Can increase in import duty on gold, curb India's insatiable appetite for gold?
Aug 14, 2013

Author: PersonalFN Content & Research Team

 
Impact

Concerned with weakness in the Indian rupee which has implication of widening Current Account Deficit (CAD); the Government once again increased the import duty on gold from 8% to 10%. It is noteworthy that this the third increase this calendar year, intended to curb demand for gold in India, the world’s largest consumer of gold.
 

On an ascending trend
Import duty on gold
Data as on August 13, 2013
[Source: Ministry of Finance (Dept. of Revenue), PersonalFN Research]
 

Apart from targeting gold, the duty on platinum too has been increased to from 8% to 10%, and for silver to 10% from 6%. And such a move is expected to fetch Rs 4,830 crore to the exchequer.

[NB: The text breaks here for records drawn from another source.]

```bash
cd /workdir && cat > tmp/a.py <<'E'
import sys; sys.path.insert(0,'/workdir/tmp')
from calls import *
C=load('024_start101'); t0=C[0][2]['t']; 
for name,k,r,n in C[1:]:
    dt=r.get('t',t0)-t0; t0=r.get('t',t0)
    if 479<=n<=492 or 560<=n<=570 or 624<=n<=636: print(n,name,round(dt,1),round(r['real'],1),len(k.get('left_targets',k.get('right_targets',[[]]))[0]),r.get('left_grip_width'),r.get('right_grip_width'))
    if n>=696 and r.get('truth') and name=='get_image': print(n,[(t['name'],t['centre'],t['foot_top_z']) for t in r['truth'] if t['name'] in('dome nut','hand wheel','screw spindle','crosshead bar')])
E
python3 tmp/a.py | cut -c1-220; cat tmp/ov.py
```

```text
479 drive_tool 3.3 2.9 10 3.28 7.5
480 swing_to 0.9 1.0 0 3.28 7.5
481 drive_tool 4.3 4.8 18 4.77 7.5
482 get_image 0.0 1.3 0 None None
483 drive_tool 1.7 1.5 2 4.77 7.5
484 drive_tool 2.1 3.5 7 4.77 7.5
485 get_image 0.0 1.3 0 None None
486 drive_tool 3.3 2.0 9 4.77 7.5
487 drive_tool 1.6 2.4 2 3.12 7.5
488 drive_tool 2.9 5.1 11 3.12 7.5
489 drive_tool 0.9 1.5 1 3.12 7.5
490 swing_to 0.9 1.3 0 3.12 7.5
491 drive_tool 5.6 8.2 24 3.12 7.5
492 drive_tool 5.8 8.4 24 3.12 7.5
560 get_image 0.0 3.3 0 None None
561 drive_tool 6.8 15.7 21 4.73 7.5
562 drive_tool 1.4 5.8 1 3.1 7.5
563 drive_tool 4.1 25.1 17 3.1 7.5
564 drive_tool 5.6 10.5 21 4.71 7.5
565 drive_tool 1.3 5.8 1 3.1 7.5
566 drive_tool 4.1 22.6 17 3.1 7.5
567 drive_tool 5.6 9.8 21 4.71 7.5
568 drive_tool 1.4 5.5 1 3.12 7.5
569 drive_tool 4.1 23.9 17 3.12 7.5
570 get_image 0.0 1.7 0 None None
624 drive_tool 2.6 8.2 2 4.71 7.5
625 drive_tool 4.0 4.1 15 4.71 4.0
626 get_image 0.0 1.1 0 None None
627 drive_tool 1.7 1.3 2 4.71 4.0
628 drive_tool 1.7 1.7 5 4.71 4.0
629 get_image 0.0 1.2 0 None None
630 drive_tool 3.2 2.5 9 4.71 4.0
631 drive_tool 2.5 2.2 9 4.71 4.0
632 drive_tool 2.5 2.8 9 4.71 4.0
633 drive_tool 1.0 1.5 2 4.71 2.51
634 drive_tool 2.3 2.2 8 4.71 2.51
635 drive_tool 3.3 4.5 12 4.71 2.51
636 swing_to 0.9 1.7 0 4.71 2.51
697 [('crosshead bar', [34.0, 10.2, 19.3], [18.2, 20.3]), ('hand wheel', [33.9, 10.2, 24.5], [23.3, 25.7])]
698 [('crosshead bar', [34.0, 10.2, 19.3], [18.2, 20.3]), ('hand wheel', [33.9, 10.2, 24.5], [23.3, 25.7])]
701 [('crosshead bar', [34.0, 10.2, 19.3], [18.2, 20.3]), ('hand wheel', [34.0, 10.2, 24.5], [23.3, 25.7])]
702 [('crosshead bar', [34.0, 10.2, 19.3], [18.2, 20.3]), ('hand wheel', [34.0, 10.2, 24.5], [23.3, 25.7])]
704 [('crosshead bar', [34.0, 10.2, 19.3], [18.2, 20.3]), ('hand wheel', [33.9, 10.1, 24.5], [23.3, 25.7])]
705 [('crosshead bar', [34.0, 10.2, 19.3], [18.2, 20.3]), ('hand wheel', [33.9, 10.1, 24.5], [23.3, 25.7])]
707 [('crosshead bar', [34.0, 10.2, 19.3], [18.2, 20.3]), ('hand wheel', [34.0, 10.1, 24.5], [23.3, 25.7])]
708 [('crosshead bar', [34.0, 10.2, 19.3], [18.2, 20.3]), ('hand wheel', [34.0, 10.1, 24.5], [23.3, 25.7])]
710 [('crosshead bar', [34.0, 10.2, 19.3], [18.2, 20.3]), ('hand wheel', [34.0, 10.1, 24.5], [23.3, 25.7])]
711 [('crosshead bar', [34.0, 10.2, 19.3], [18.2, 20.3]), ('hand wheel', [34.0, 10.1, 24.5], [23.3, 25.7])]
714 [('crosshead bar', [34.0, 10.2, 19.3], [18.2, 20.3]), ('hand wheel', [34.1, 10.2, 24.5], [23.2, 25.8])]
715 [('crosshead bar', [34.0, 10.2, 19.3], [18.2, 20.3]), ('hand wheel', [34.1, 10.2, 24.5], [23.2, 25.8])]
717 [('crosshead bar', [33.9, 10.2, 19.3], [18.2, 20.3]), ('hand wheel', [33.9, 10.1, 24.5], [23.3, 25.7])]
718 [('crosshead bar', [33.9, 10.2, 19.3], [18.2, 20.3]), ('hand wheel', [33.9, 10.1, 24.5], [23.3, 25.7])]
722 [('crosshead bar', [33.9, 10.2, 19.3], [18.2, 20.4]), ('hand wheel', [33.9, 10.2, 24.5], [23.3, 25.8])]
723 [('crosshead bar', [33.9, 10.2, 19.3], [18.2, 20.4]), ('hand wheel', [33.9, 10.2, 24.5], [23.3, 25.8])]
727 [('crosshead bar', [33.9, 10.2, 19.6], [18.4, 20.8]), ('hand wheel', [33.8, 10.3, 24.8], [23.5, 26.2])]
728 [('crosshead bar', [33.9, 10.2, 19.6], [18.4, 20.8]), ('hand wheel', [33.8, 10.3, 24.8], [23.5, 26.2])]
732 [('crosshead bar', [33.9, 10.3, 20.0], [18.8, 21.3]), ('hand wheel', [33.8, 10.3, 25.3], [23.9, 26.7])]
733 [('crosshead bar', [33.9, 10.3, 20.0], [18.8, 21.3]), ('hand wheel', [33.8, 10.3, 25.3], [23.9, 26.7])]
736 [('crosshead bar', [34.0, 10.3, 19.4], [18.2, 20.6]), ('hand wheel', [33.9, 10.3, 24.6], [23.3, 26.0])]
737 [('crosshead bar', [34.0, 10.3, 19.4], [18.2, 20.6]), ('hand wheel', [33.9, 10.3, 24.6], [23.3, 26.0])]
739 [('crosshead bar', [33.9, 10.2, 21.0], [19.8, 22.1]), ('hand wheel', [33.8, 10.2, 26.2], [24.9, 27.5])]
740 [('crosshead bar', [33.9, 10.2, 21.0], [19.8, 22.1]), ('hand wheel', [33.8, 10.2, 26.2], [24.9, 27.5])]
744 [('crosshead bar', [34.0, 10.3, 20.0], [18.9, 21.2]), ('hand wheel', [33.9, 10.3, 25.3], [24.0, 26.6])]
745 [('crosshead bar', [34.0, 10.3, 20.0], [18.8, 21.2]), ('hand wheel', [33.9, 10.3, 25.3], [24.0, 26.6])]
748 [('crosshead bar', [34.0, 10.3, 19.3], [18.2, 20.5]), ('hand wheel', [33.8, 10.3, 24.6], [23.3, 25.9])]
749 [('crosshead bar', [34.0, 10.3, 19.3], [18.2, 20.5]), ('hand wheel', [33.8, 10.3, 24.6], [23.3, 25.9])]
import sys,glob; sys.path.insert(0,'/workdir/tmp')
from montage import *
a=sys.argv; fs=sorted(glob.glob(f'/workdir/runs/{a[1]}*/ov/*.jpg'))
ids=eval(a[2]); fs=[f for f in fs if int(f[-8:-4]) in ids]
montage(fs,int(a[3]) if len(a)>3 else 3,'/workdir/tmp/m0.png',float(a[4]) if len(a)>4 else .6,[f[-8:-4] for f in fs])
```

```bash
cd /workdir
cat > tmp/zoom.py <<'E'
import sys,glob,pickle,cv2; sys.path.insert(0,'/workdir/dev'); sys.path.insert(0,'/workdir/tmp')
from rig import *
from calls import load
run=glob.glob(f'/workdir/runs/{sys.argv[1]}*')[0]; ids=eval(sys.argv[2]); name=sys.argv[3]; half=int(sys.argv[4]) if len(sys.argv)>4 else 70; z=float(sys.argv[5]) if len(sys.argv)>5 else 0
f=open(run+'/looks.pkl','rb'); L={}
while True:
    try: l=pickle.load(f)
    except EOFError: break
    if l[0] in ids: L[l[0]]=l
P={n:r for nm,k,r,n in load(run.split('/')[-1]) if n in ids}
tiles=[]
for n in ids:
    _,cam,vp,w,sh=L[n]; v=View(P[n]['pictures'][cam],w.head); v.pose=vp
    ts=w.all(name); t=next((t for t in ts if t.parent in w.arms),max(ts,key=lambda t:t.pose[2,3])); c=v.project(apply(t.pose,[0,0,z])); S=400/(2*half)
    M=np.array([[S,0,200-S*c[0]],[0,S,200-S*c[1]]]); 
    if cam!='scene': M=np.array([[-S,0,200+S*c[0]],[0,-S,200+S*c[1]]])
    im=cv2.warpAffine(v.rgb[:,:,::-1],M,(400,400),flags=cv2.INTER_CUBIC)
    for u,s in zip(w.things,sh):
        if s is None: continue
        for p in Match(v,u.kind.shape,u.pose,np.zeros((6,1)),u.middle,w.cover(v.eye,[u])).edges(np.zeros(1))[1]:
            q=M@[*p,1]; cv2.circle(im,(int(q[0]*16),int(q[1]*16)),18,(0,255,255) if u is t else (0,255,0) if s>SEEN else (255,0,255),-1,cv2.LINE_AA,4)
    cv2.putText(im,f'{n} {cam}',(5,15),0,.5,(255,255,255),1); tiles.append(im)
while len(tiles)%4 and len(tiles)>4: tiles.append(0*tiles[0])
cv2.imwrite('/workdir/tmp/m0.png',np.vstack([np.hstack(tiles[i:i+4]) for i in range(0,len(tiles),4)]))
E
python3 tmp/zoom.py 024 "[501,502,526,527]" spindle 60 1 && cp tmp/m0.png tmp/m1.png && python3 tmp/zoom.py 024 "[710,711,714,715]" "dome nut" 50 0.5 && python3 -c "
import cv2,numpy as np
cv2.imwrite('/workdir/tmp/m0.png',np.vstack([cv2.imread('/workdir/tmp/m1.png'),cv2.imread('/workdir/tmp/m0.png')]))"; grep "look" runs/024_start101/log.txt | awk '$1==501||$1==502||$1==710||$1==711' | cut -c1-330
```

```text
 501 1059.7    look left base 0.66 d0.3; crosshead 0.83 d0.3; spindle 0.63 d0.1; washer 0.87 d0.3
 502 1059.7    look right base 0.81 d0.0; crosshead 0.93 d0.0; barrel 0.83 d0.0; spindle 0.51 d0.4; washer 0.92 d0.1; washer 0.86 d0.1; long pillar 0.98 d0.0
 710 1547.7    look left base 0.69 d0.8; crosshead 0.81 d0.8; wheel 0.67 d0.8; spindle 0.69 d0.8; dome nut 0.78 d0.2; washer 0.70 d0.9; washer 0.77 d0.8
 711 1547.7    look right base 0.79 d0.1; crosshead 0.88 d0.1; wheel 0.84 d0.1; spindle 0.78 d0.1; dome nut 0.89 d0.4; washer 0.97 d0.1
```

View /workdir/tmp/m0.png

Moreover, the additional duty on gold dore bars is increased from 6% to 8% and for silver dore bars from 3% to 7%. Dore bars are semi-pure alloy of gold and silver mined from ore and are imported in the country for further purification. Likewise the excise duty too is hiked; where for refined gold bars it is increased from 7% to 9%, while for silver manufacturing from ore and silver / gold dore bars from 4% to 8%.

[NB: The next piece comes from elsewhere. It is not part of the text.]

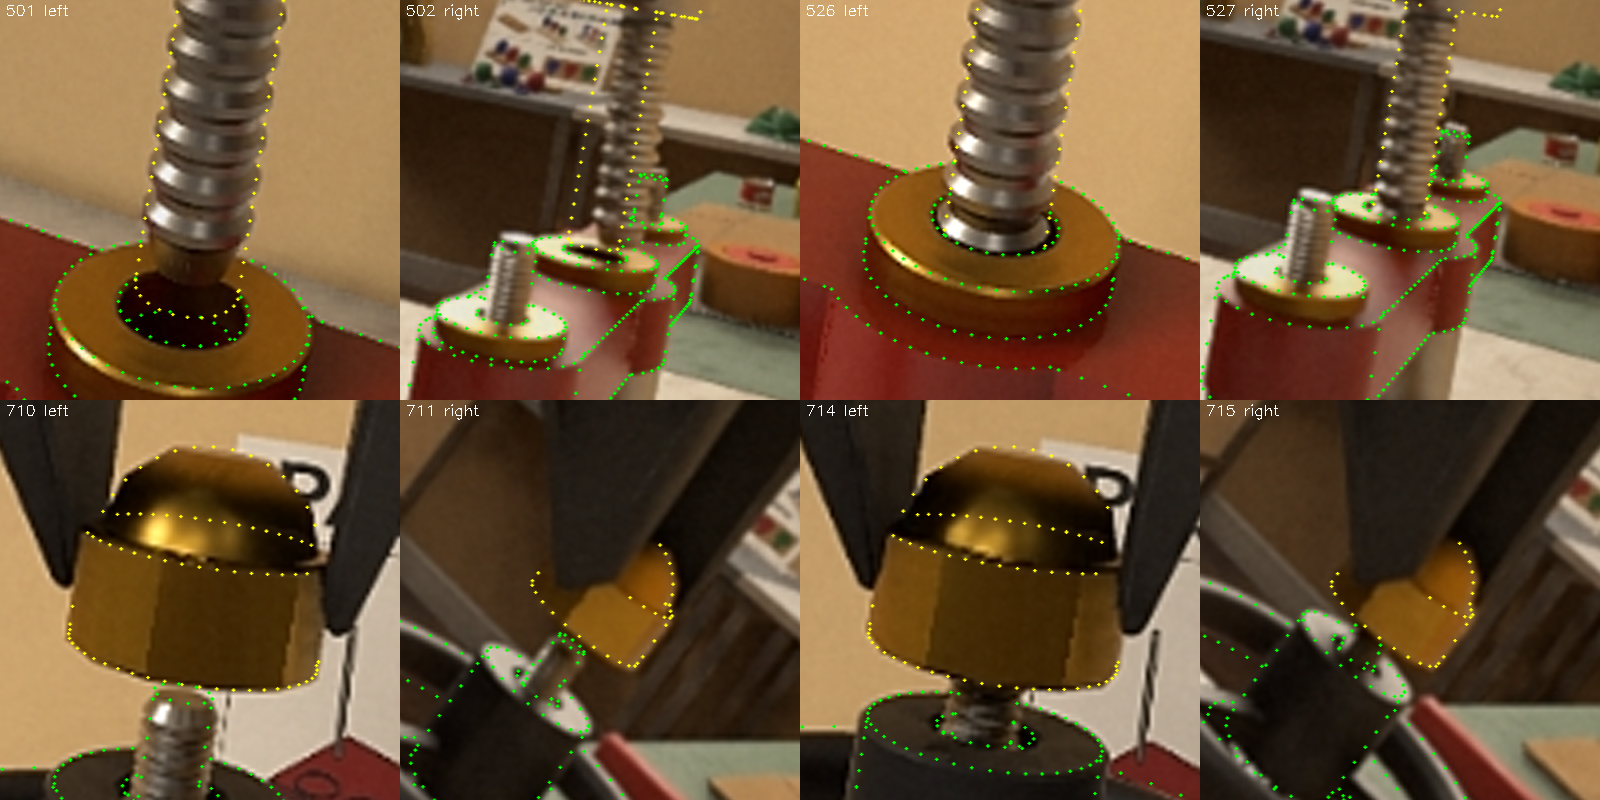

How much are the gold imports thus far?
In the fiscal year 2012-13, India imported 845 tonnes of gold valued at over Rs 2.45 lakh crore. And this was the main reason for CAD to hit a record high of 4.5% (at U.S. $87.8 billion) of GDP.

In the current fiscal year thus far (i.e. for the period April 2013 to July 2013) gold imports have risen 87% to 383 tonnes (from 205 tonnes in the same period last year). In value terms, the imports went up from Rs 56,488 crore to Rs 95,092 crore — an increase of about 68%. But despite such data on gold imports and persistent weakness in rupee, the Government is vowing to restrict the current account deficit (CAD) to 3.7% of GDP, or U.S. $70 billion in the current fiscal.

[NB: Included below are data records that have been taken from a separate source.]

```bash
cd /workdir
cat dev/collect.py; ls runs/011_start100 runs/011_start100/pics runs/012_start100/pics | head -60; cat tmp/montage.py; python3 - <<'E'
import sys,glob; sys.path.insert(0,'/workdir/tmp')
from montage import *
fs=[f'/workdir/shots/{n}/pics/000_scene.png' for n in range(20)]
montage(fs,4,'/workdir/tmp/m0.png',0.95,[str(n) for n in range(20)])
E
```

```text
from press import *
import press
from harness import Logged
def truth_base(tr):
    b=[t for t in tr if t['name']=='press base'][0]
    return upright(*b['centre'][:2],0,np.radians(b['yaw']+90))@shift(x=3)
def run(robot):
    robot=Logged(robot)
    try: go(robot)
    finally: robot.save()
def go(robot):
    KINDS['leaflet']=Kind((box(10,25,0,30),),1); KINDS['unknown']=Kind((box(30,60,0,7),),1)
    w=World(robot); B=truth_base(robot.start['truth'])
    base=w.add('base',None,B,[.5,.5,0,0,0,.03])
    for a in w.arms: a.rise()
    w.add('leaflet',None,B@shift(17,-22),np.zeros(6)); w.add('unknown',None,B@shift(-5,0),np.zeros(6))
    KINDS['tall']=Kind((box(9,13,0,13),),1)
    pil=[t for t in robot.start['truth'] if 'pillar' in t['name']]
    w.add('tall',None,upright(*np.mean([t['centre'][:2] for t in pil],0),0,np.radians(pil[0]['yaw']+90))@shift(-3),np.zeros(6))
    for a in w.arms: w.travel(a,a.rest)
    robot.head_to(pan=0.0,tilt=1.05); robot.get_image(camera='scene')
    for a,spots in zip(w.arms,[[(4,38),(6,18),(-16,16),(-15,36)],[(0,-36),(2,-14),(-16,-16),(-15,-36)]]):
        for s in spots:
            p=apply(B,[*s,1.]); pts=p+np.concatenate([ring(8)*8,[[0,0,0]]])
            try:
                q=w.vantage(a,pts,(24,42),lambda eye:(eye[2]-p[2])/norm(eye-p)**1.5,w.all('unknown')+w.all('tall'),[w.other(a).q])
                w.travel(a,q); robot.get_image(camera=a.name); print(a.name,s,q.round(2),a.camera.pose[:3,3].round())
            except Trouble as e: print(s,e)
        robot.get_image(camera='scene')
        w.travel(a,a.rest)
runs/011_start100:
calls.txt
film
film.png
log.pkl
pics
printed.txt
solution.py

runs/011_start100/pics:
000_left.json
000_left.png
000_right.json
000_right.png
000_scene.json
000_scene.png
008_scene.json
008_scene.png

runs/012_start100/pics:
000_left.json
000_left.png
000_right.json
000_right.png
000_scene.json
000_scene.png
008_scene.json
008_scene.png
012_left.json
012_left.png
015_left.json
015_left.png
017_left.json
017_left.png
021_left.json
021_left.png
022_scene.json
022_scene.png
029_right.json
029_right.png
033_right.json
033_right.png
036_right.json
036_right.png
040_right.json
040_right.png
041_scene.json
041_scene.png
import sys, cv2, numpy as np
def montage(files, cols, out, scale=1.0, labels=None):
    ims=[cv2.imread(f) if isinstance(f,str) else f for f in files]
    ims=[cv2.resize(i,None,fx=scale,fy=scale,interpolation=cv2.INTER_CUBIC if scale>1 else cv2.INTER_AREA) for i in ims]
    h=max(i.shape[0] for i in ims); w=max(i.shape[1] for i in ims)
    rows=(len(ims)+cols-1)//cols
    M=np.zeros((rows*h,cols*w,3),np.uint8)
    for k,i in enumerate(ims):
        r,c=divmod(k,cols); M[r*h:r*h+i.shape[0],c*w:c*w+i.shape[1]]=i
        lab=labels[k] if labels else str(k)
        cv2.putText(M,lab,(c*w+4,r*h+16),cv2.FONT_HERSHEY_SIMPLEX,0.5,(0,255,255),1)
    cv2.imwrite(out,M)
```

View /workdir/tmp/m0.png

And going forward how would be the trend for gold imports?
Well, going forward too, demand is going to build-up as we approach the festive season. In fact, stockists are already piling up their inventory to meet demand ahead of the festive season (which runs from August to November). It is noteworthy that according to the World Gold Council (WCG) shipment of gold to India is expected to reach at around 900 tonnes level in calendar year 2013 due to rise in demand following lower prices.

At present the acquisition cost of gold has shot up with hike in import duty and weak Indian rupee. In such a scenario, PersonalFN is of the view that this would further buoy-up smuggling activity for 'tola' bars (or unnumbered gold bars) in the country. Smuggling activity in gold has been resurrected recognising the fact that India has an insatiable appetite and flair to own the precious yellow metal, due to various emotional and financial reasons. It is noteworthy that, as many as 220 cases (worth Rs 59.82 crore) of gold seizure were detected in the April-June period this year, as against 204 cases (worth Rs 12.86 crore) in 2012-13 and 64 cases (worth Rs 9.82 crore) in 2011-12.

Our view on gold:

With economic uncertainty surrounding the global economy, PersonalFN thinks that smart investors would view gold as a monetary asset rather than mere commodity and that would keep the long-term trend for gold intact until economic uncertainty recedes. Moreover, as long as the U.S. Federal Reserve continues with it bond-buying programme at its current pace, it would be supportive for gold.

One can take refuge under the precious yellow metal and add it to your portfolio from diversification point of view. At PersonalFN, we believe that, you should consider your investment time horizon and accordingly allocate 10% to 15% of your total portfolio towards gold (via gold ETFs). Gold is not an instrument to make quick money but a solid long term asset and hence you should ideally invest in gold with a longer investment horizon.